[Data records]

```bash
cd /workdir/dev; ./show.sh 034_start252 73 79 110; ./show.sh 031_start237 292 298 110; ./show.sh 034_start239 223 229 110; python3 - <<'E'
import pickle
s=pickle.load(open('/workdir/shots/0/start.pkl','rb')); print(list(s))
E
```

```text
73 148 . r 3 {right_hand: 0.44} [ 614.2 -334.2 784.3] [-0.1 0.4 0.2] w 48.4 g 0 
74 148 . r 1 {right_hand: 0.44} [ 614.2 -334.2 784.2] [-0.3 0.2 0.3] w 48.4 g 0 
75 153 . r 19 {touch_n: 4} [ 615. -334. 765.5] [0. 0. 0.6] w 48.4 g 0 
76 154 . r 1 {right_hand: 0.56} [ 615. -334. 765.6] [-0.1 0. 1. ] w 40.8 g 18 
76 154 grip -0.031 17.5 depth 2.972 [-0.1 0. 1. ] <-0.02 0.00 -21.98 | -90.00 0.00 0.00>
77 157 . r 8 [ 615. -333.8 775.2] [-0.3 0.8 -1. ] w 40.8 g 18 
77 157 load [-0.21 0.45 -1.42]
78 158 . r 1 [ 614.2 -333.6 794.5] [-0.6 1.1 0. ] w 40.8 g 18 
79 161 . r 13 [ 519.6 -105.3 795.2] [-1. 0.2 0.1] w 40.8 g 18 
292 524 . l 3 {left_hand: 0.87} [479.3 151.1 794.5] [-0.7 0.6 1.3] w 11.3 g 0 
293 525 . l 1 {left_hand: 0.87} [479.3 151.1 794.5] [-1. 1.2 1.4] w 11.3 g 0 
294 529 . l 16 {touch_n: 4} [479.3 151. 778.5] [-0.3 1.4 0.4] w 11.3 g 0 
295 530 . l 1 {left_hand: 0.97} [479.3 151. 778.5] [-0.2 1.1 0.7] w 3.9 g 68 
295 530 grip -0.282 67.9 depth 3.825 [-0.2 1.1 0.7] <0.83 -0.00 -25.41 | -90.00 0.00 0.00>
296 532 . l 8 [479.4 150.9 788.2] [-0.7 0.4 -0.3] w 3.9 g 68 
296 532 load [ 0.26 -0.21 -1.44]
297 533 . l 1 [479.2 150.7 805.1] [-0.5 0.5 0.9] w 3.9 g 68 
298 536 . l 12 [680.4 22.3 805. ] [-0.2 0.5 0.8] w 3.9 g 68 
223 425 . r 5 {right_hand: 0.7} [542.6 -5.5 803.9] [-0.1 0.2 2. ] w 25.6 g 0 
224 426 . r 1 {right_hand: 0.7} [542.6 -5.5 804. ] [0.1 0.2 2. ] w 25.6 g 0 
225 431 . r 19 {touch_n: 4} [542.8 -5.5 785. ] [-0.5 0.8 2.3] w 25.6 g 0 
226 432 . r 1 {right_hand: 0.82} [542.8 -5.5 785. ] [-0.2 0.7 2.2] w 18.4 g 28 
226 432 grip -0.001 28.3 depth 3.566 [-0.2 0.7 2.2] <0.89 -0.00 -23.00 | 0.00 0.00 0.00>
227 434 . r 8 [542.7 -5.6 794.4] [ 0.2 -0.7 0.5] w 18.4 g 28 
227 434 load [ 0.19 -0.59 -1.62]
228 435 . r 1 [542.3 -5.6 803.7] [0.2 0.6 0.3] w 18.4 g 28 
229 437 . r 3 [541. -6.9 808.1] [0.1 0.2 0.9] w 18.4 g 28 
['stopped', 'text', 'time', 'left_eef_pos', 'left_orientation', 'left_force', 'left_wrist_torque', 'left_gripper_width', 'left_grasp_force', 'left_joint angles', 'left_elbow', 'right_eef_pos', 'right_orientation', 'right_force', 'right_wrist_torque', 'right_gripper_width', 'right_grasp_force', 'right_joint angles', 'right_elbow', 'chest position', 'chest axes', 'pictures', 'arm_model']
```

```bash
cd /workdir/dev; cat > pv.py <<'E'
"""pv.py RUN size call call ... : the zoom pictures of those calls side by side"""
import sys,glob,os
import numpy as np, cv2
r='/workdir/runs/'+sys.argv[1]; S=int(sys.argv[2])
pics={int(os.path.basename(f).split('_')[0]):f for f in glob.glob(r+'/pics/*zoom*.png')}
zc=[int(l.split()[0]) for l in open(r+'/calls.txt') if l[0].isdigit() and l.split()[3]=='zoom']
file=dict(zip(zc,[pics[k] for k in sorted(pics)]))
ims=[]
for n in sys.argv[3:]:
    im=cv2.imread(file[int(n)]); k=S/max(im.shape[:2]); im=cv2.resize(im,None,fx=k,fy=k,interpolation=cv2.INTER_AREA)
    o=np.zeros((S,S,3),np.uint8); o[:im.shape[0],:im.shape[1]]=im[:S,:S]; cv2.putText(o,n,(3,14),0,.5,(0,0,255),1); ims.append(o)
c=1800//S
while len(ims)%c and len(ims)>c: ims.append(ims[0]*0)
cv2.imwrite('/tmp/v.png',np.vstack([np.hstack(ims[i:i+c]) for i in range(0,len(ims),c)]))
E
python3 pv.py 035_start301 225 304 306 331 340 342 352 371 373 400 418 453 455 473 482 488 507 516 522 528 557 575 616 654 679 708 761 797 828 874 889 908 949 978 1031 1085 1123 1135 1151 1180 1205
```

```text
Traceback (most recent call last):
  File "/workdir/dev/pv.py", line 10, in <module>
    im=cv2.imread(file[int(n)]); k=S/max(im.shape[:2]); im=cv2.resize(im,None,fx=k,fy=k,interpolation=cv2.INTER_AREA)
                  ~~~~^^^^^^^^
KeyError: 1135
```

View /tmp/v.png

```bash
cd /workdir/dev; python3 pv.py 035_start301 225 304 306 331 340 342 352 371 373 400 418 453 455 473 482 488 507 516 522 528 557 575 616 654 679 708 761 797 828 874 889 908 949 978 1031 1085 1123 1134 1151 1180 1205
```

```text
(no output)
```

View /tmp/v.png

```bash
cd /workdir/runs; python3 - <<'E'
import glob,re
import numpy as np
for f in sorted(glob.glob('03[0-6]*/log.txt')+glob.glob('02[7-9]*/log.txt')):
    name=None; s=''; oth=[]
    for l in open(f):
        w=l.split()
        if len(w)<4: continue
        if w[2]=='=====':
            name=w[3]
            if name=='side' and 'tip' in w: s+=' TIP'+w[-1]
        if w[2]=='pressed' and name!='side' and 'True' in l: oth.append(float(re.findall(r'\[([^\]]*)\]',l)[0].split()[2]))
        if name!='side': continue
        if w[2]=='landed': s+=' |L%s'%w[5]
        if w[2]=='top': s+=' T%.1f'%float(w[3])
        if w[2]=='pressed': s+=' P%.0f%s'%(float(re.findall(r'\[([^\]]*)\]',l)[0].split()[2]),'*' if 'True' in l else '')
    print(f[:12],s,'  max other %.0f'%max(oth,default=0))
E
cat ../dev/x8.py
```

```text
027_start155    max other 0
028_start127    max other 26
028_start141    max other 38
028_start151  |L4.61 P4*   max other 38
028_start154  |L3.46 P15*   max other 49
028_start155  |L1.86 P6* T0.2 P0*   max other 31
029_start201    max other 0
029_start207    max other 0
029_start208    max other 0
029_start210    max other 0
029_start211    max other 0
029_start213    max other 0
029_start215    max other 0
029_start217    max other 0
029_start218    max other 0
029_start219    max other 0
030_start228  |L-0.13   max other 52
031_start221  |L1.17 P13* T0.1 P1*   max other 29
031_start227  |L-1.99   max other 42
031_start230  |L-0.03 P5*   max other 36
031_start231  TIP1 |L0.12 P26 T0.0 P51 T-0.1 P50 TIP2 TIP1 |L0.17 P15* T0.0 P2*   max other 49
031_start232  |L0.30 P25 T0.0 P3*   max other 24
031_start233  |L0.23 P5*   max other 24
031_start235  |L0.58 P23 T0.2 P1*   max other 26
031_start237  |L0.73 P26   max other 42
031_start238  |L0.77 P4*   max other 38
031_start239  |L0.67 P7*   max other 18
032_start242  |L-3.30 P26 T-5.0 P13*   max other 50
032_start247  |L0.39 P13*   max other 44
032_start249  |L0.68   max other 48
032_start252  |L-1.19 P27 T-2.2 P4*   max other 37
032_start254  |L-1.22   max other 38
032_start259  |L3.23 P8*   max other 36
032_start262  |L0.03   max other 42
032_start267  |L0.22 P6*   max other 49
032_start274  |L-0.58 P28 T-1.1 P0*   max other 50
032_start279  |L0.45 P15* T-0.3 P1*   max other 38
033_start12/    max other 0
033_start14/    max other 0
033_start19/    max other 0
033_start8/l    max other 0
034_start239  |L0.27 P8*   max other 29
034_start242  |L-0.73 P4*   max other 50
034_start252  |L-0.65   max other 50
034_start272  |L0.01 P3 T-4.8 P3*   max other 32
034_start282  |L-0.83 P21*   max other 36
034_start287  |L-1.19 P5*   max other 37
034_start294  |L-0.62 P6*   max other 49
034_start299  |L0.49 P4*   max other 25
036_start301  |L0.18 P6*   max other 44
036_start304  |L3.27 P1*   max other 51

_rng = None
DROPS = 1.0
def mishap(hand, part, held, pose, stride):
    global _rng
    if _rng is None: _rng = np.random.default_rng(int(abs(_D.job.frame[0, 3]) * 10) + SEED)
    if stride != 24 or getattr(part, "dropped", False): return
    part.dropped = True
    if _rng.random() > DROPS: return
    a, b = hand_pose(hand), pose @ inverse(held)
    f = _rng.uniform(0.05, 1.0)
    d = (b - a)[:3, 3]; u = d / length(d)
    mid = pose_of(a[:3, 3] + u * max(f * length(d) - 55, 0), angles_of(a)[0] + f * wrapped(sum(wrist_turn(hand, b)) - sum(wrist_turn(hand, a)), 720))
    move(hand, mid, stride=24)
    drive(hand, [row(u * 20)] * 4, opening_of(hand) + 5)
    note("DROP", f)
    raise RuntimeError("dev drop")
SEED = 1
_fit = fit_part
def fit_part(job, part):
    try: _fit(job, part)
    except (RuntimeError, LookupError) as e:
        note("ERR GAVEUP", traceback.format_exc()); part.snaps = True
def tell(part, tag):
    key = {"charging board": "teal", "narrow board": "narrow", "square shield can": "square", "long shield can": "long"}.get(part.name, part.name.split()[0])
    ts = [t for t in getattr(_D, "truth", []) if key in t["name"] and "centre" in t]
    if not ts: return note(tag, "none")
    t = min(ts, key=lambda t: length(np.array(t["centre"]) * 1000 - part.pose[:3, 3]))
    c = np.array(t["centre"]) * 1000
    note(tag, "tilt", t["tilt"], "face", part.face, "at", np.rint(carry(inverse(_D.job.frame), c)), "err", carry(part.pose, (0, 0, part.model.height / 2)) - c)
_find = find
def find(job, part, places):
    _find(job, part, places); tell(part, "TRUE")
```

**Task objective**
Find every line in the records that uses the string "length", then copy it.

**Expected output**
    d = (b - a)[:3, 3]; u = d / length(d)
    mid = pose_of(a[:3, 3] + u * max(f * length(d) - 55, 0), angles_of(a)[0] + f * wrapped(sum(wrist_turn(hand, b)) - sum(wrist_turn(hand, a)), 720))
    t = min(ts, key=lambda t: length(np.array(t["centre"]) * 1000 - part.pose[:3, 3]))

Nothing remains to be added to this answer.